Since we are given the atmospheric pressure in torr, we need to convert it to pascals (Pa) to keep our units consistent. We know that 1 torr = 133.322 Pa. So we can convert 749 torr to pascals as follows: \(pressure_{atmosphere\_Pa} = pressure_{atmosphere\_torr} \times 133.322\) \(pressure_{atmosphere\_Pa} = 749 \times 133.322 = 99884.778\,Pa\)

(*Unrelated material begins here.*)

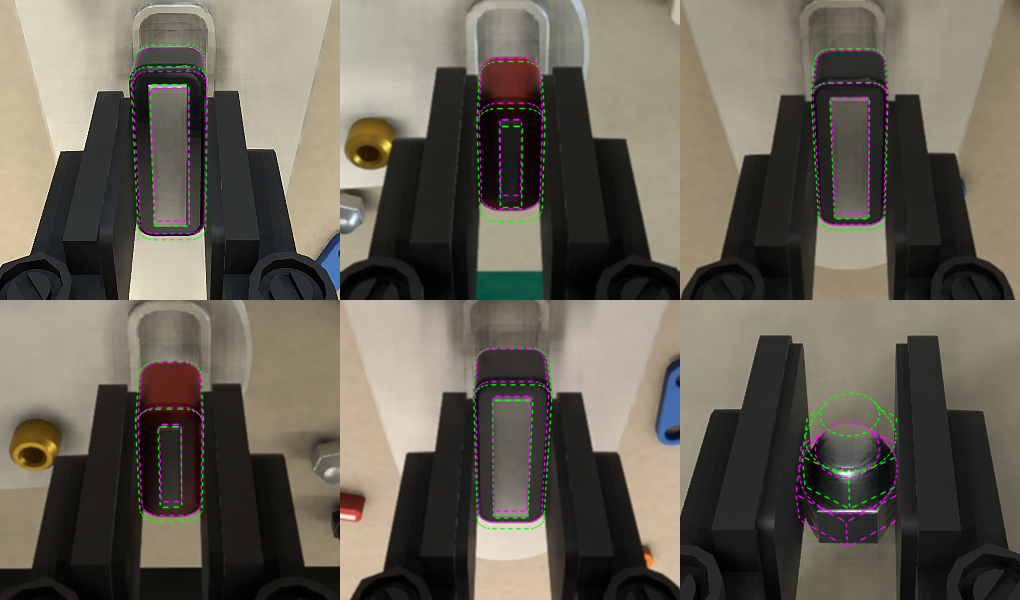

Now, we can use the formula mentioned in the analysis to calculate the height of the 1-iodododecane column. \(height = \frac{density_{substance} \times atmospheric\_pressure}{density_{mercury} \times pressure_{substance}}\) \(height = \frac{1.20 \, g/mL \times 99884.778\, Pa}{13.6 \, g/mL \times 99884.778\, Pa}\) Since the pressure of 1-iodododecane is equal to the atmospheric pressure, we can cancel out the pressure values in the equation: \(height = \frac{1.20 \, g/mL}{13.6 \, g/mL}\)

Now, we simply solve for the height of the 1-iodododecane column: \(height = \frac{1.20}{13.6}\) \(height = 0.0882\) Since the result is in a dimensionless format, we need to multiply it by the height of the mercury column at standard atmospheric pressure (760 mmHg) to get the height of the 1-iodododecane column in millimeters: \(height_{iodododecane} = height \times 760\, mmHg\) \(height_{iodododecane} = 0.0882 \times 760\) \(height_{iodododecane} = 67.032\,mm\) We can approximate the height of the 1-iodododecane column to be approximately 67.0 millimeters when the atmospheric pressure is 749 torr.